Primero, la Cámara Civil y Comercial señaló que “a los efectos de dar adecuada solución al litigio conviene recordar ante todo que la acción plantea un doble objetivo: el primero de ellos es una declaración de arbitrariedad respecto de la rescisión del contrato que en su momento celebraron las partes y, enlazado con ello, la restitución de las prestaciones médicas correspondientes al plan de cobertura con que contaban los demandantes”.
Luego, los magistrados federales indicaron que, según la Corte Suprema, “las sentencias deben atender a la situación existente al momento en que son dictadas” y en ese marco “la sanción de la Ley 26.682 constituye un hecho susceptible de incidir en la solución del conflicto”.
La citada norma “establece que las enfermedades preexistentes de quien aspire a contratar un plan de cobertura con cualquiera de las entidades regidas por esa norma no pueden ser un criterio del rechazo de admisión de los usuarios”, explicó el Tribunal de Apelaciones.
Acto seguido, la Justicia de Alzada aseveró que, conforme la Ley 26.682, “queda superado el escollo existente para que los accionantes puedan acceder –en forma definitiva- a la cobertura que en su momento contrataron y que han mantenido durante la tramitación del proceso en virtud de la medida cautelar”.
“En las condiciones descriptas, deviene inoficioso el examen de los agravios que propone la recurrente sobre su relación con la obra social a la que anteriormente se encontraban afiliados los actores, así como el conocimiento que habría tenido de la enfermedad de la coactora S.G.V”, enfatizaron los jueces.

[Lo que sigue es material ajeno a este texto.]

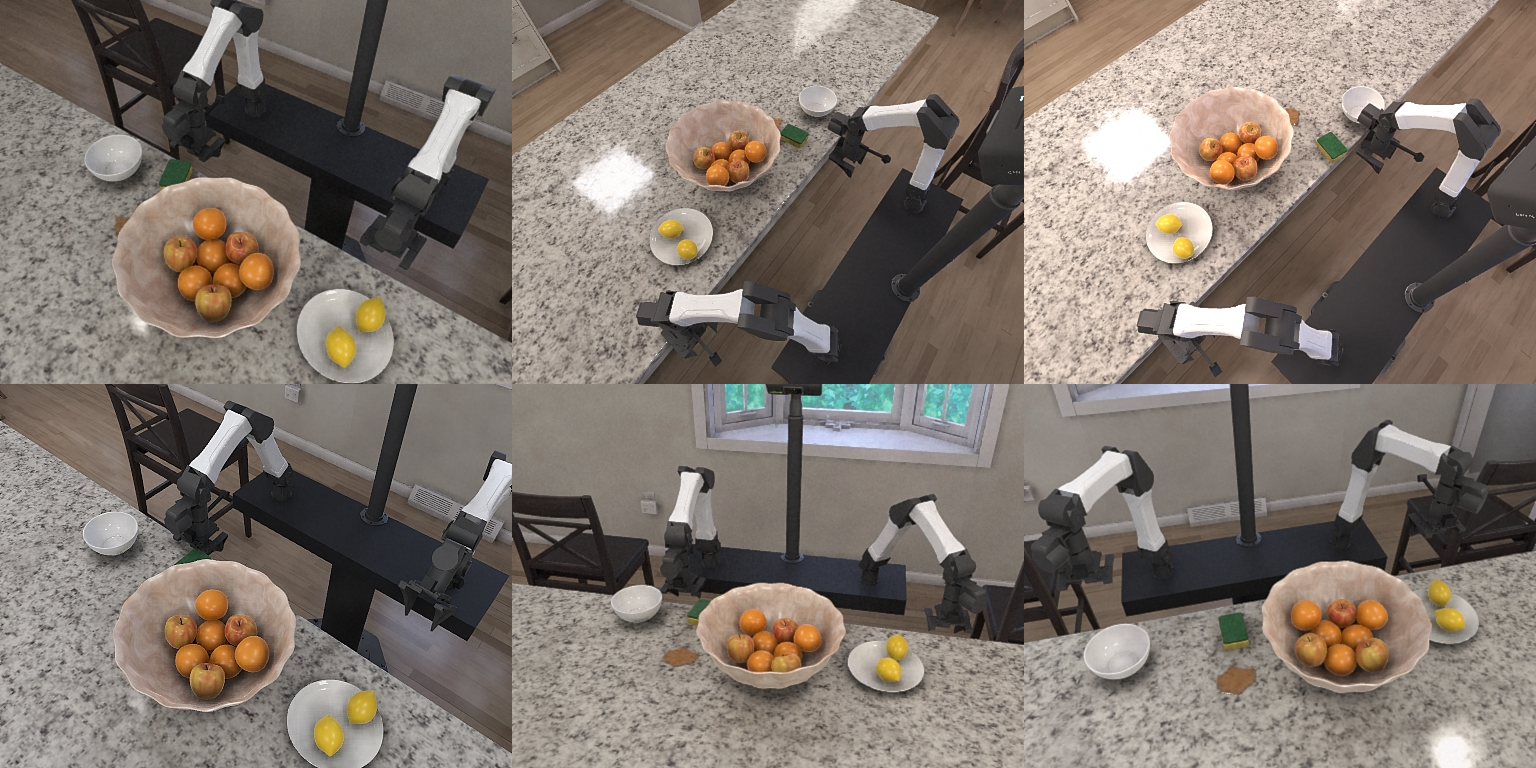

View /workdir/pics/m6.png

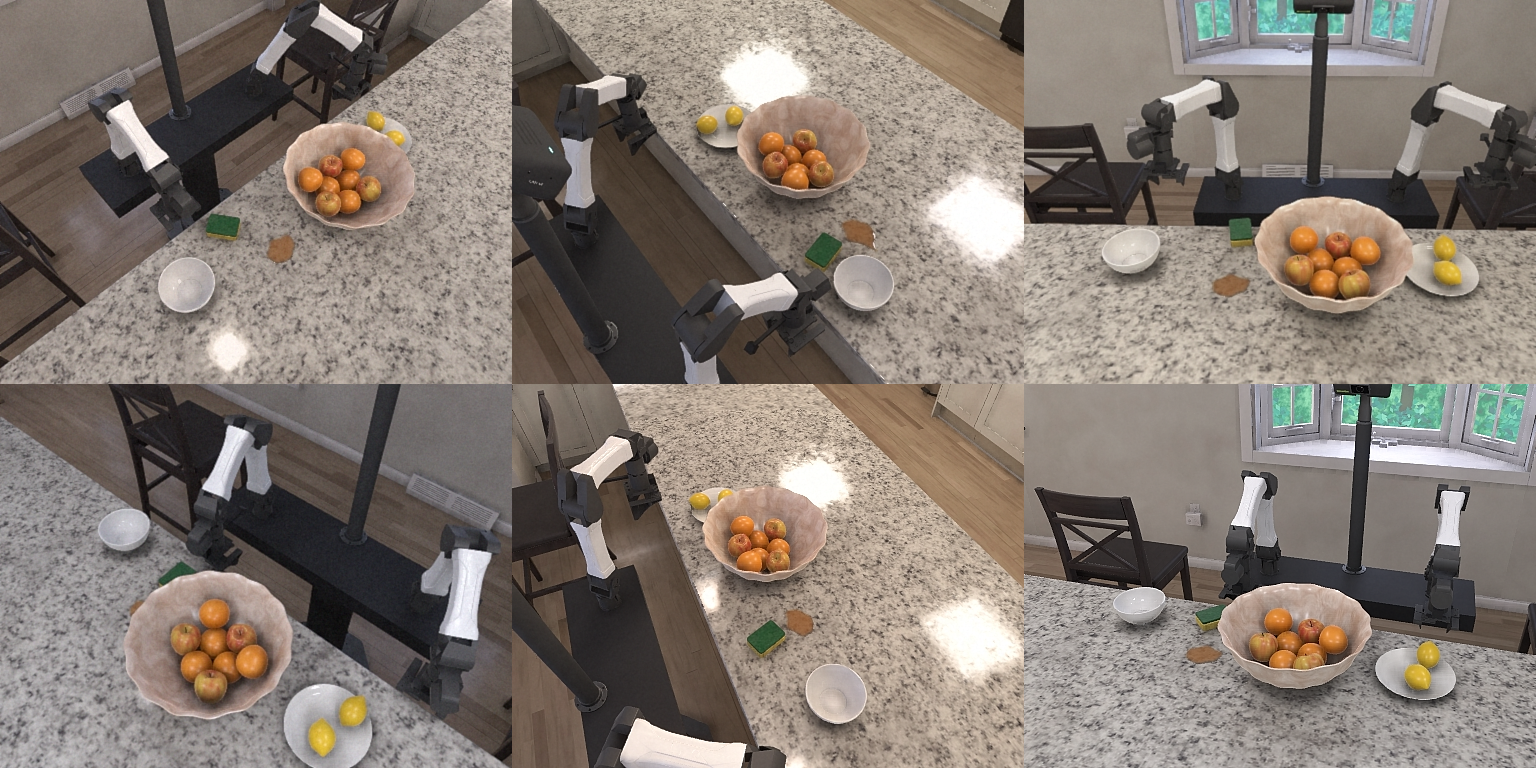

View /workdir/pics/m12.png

Por lo tanto, la Cámara Civil y Comercial Federal rechazó la impugnación cursada por la demandada y confirmó la sentencia de primera instancia que ordenó el restablecimiento de la afiliación y cobertura a favor del grupo familiar actor. Sólo se modificó la imposición de costas, que fueron aplicadas, en ambas instancias, según el orden causado.